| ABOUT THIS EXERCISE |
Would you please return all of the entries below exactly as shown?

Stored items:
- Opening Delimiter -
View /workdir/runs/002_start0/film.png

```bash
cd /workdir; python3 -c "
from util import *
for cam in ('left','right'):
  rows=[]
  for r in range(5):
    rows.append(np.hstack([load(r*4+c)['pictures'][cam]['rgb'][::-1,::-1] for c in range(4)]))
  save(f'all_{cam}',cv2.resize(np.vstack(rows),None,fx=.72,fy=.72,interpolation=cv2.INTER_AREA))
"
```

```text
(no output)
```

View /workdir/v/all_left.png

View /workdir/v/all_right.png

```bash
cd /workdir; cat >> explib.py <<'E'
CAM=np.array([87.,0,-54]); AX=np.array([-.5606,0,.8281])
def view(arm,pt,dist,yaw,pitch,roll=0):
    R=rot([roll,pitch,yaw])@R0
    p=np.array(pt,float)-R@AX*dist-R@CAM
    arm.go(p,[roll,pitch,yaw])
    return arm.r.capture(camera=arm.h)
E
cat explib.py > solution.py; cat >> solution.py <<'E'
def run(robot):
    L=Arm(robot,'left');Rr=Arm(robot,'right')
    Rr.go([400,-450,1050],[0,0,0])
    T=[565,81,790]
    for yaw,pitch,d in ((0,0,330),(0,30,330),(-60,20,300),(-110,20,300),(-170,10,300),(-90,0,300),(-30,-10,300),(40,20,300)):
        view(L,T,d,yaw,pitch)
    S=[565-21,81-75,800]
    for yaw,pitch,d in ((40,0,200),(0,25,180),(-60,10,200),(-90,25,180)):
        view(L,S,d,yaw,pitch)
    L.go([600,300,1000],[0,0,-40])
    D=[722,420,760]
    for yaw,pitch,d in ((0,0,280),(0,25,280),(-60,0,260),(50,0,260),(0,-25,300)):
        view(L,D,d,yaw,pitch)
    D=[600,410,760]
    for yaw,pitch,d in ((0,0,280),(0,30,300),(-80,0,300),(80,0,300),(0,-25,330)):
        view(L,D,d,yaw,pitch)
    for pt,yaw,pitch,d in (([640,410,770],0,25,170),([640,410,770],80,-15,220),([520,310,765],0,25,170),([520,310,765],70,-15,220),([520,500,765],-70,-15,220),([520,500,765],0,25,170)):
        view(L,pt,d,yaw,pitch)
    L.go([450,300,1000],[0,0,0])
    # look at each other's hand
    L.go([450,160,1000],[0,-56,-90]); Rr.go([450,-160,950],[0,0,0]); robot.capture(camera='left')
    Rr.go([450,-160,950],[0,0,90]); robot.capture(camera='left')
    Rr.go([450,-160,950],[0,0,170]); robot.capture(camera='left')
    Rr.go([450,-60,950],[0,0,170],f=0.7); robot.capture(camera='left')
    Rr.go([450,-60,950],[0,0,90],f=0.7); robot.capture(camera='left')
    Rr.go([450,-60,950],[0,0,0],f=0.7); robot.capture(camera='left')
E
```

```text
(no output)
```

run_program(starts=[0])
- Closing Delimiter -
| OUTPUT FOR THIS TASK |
View /workdir/runs/002_start0/film.png

```bash
cd /workdir; python3 -c "
from util import *
for cam in ('left','right'):
  rows=[]
  for r in range(5):
    rows.append(np.hstack([load(r*4+c)['pictures'][cam]['rgb'][::-1,::-1] for c in range(4)]))
  save(f'all_{cam}',cv2.resize(np.vstack(rows),None,fx=.72,fy=.72,interpolation=cv2.INTER_AREA))
"
```

```text
(no output)
```

View /workdir/v/all_left.png

View /workdir/v/all_right.png

```bash
cd /workdir; cat >> explib.py <<'E'
CAM=np.array([87.,0,-54]); AX=np.array([-.5606,0,.8281])
def view(arm,pt,dist,yaw,pitch,roll=0):
    R=rot([roll,pitch,yaw])@R0
    p=np.array(pt,float)-R@AX*dist-R@CAM
    arm.go(p,[roll,pitch,yaw])
    return arm.r.capture(camera=arm.h)
E
cat explib.py > solution.py; cat >> solution.py <<'E'
def run(robot):
    L=Arm(robot,'left');Rr=Arm(robot,'right')
    Rr.go([400,-450,1050],[0,0,0])
    T=[565,81,790]
    for yaw,pitch,d in ((0,0,330),(0,30,330),(-60,20,300),(-110,20,300),(-170,10,300),(-90,0,300),(-30,-10,300),(40,20,300)):
        view(L,T,d,yaw,pitch)
    S=[565-21,81-75,800]
    for yaw,pitch,d in ((40,0,200),(0,25,180),(-60,10,200),(-90,25,180)):
        view(L,S,d,yaw,pitch)
    L.go([600,300,1000],[0,0,-40])
    D=[722,420,760]
    for yaw,pitch,d in ((0,0,280),(0,25,280),(-60,0,260),(50,0,260),(0,-25,300)):
        view(L,D,d,yaw,pitch)
    D=[600,410,760]
    for yaw,pitch,d in ((0,0,280),(0,30,300),(-80,0,300),(80,0,300),(0,-25,330)):
        view(L,D,d,yaw,pitch)
    for pt,yaw,pitch,d in (([640,410,770],0,25,170),([640,410,770],80,-15,220),([520,310,765],0,25,170),([520,310,765],70,-15,220),([520,500,765],-70,-15,220),([520,500,765],0,25,170)):
        view(L,pt,d,yaw,pitch)
    L.go([450,300,1000],[0,0,0])
    # look at each other's hand
    L.go([450,160,1000],[0,-56,-90]); Rr.go([450,-160,950],[0,0,0]); robot.capture(camera='left')
    Rr.go([450,-160,950],[0,0,90]); robot.capture(camera='left')
    Rr.go([450,-160,950],[0,0,170]); robot.capture(camera='left')
    Rr.go([450,-60,950],[0,0,170],f=0.7); robot.capture(camera='left')
    Rr.go([450,-60,950],[0,0,90],f=0.7); robot.capture(camera='left')
    Rr.go([450,-60,950],[0,0,0],f=0.7); robot.capture(camera='left')
E
```

```text
(no output)
```

run_program(starts=[0])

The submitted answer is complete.